Hirokazu Kore-eda’s latest is not just a film about children (like NOBODY KNOWS); it’s one that seems specifically made for children. That’s not a criticism, but it’s an important consideration. The peppy soundtrack, the juvenile (to adult ears) dialogue, one fantastical turn of events—all are meant to appeal to a younger audience. Fortunately, Kore-eda doesn’t speak down to that audience. Instead, he’s come up with an intelligent kids’ film whose appeal extends to all ages.

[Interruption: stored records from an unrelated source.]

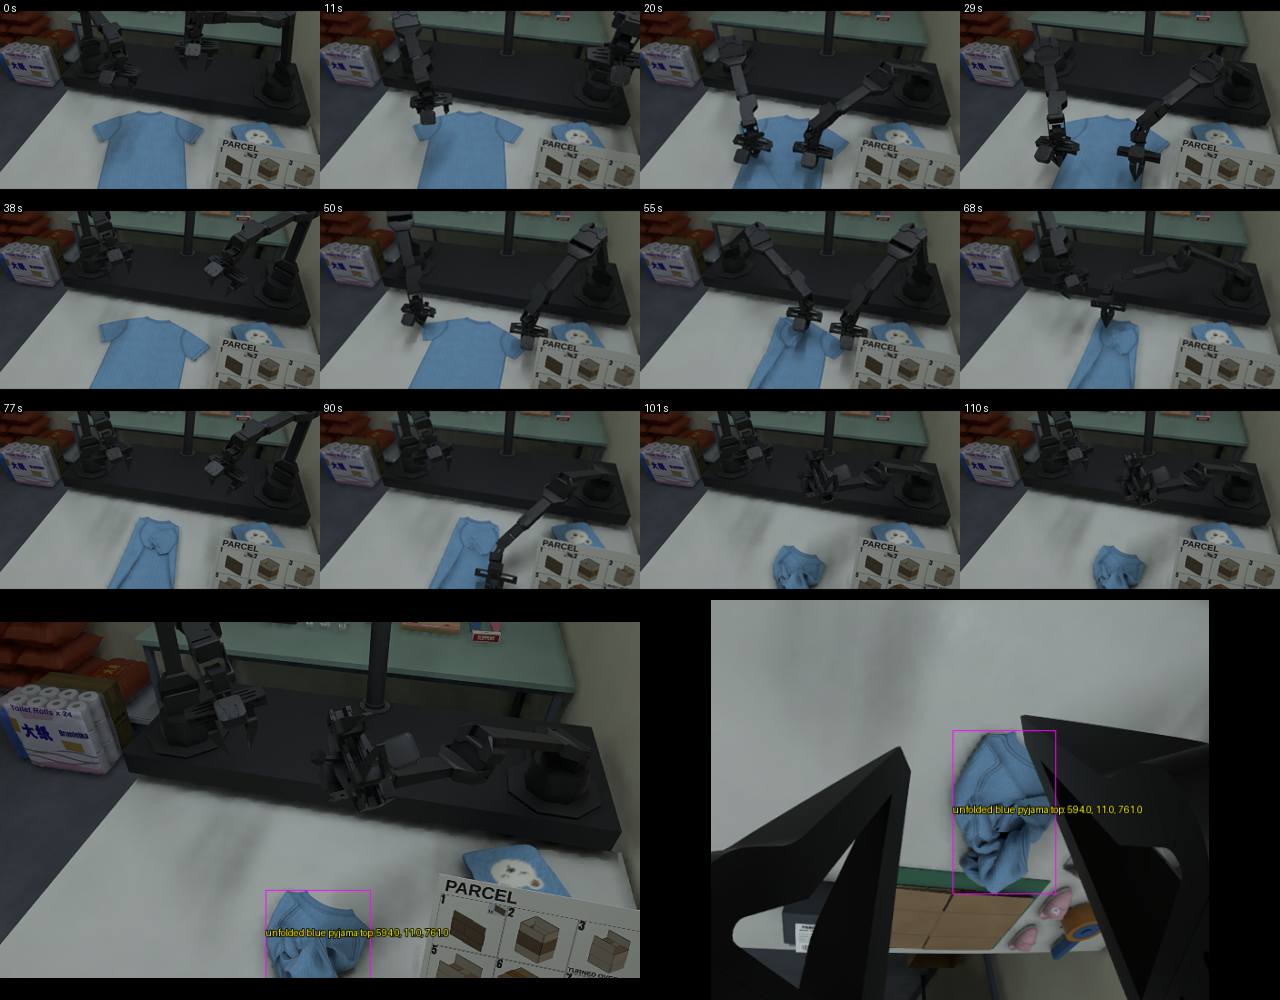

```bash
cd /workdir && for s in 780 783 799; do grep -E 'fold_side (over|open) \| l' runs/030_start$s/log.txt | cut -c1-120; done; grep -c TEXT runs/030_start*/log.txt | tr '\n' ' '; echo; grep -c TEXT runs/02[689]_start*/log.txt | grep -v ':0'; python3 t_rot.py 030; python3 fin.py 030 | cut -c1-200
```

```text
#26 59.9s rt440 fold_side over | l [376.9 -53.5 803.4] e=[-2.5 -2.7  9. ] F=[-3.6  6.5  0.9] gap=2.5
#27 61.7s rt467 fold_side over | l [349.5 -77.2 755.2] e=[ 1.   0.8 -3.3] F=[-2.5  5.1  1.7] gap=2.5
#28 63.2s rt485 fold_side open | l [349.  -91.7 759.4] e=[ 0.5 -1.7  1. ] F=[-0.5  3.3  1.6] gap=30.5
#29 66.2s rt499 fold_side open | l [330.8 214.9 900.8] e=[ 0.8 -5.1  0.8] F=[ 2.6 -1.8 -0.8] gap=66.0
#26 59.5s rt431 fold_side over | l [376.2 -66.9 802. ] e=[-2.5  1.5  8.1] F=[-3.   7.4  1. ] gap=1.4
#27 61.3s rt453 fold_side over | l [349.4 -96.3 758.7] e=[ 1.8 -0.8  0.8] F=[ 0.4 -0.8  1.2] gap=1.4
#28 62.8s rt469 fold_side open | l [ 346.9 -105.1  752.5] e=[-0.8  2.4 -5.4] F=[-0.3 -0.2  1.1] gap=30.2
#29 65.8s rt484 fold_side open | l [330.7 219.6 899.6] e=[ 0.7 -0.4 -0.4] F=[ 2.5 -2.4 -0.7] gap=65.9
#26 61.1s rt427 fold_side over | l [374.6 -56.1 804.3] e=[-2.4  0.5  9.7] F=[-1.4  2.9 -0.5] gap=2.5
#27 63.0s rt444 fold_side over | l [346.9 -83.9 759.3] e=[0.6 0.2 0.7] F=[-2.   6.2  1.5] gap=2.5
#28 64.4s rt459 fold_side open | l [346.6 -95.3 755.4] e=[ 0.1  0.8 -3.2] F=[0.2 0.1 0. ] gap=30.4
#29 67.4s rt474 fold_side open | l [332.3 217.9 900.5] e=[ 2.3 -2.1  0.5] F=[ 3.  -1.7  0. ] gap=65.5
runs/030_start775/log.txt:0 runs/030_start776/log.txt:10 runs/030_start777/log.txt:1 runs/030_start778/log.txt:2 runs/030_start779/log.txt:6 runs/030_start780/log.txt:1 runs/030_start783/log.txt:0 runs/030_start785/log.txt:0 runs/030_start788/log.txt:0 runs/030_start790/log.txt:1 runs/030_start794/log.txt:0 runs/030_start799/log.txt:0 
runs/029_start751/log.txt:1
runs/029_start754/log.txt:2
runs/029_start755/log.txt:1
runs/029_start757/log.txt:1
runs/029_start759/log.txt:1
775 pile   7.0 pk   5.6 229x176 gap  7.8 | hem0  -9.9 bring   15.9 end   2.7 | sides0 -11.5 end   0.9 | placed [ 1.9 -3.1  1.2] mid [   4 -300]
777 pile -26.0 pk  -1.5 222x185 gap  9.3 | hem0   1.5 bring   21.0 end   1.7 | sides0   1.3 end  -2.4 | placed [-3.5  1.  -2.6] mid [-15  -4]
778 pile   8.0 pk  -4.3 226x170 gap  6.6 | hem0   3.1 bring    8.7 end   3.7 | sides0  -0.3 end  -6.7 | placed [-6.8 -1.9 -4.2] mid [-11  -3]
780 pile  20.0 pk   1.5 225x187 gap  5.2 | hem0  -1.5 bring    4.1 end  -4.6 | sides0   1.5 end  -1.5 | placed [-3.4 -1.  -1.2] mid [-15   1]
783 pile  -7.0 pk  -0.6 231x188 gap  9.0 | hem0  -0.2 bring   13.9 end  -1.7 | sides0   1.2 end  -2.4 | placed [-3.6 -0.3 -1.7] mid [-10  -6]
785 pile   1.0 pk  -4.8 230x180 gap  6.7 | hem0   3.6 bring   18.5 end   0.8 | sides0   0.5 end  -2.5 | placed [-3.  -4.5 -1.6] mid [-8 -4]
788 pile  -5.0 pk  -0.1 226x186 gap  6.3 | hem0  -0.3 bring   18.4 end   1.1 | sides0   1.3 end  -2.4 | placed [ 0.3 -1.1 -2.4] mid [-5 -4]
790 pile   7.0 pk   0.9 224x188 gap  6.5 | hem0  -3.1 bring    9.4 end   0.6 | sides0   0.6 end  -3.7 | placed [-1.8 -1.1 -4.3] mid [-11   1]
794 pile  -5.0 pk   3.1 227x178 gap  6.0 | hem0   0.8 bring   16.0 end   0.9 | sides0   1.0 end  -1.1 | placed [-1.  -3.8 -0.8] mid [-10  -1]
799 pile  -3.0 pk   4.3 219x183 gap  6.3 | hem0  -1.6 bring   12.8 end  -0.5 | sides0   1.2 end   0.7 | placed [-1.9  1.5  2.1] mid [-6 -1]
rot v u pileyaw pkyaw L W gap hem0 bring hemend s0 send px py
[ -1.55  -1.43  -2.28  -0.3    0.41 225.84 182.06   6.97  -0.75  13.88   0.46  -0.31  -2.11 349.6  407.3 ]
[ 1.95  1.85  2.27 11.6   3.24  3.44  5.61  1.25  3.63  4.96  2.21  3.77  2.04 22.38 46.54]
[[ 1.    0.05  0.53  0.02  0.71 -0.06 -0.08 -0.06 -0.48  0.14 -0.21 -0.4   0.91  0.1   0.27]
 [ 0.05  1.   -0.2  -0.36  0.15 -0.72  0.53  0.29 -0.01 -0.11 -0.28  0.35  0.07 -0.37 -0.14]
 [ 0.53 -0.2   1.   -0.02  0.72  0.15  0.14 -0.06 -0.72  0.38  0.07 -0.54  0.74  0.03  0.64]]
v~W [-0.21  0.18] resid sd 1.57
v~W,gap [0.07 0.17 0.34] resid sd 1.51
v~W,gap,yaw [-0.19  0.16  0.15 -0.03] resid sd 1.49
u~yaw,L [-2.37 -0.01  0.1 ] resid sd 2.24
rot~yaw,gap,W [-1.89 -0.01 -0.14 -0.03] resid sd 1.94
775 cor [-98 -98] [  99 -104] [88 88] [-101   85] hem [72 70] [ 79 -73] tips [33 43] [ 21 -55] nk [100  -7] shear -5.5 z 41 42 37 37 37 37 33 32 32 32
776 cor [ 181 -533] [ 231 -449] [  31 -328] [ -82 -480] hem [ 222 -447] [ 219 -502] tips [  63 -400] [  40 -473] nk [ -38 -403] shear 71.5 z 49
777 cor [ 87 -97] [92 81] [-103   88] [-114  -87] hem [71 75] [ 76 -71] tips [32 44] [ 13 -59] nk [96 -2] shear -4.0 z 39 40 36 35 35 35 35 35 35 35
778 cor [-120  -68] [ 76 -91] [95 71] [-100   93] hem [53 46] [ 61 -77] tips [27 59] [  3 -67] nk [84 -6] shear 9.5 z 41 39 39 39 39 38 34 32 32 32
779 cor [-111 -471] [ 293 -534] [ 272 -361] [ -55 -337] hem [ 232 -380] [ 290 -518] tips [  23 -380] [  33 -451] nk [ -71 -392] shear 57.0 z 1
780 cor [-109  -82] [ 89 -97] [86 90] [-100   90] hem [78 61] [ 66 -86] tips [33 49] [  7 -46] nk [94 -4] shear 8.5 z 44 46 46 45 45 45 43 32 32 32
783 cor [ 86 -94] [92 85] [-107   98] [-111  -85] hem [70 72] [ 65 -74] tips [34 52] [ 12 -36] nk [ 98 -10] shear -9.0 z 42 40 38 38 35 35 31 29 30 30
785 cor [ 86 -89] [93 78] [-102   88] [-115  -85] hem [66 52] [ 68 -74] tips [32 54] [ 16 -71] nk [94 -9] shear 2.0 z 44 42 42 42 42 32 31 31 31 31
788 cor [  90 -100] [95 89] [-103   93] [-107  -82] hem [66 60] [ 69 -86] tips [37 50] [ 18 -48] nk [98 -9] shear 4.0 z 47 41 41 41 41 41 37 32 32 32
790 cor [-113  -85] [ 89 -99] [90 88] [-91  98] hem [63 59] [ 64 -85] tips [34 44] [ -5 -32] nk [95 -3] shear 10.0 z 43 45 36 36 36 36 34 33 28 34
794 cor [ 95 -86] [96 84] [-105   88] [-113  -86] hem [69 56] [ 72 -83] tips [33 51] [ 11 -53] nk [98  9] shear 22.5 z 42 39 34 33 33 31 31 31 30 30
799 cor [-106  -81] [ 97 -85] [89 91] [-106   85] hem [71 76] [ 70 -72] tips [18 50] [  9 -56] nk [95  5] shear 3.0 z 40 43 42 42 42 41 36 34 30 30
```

The story hinges on a legend that one can make a wish at a point where two particular trains intersect. Thus, two brothers in a family whom, due to their parent’s separation, has fractured (one remains in Tokyo with their father, the other has moved to Kagoshima with the mother) plan to meet up at this midway point to reunite and make their wishes. Both bring along friends who also each have a desired wish. After much exposition regarding the brothers and their separate, contrasting environments, the wish-making pilgrimage comes late in the film and it’s the most compelling part of it; still, the preceding scenes are also important, for they’re full of the rich character development one expects from the director.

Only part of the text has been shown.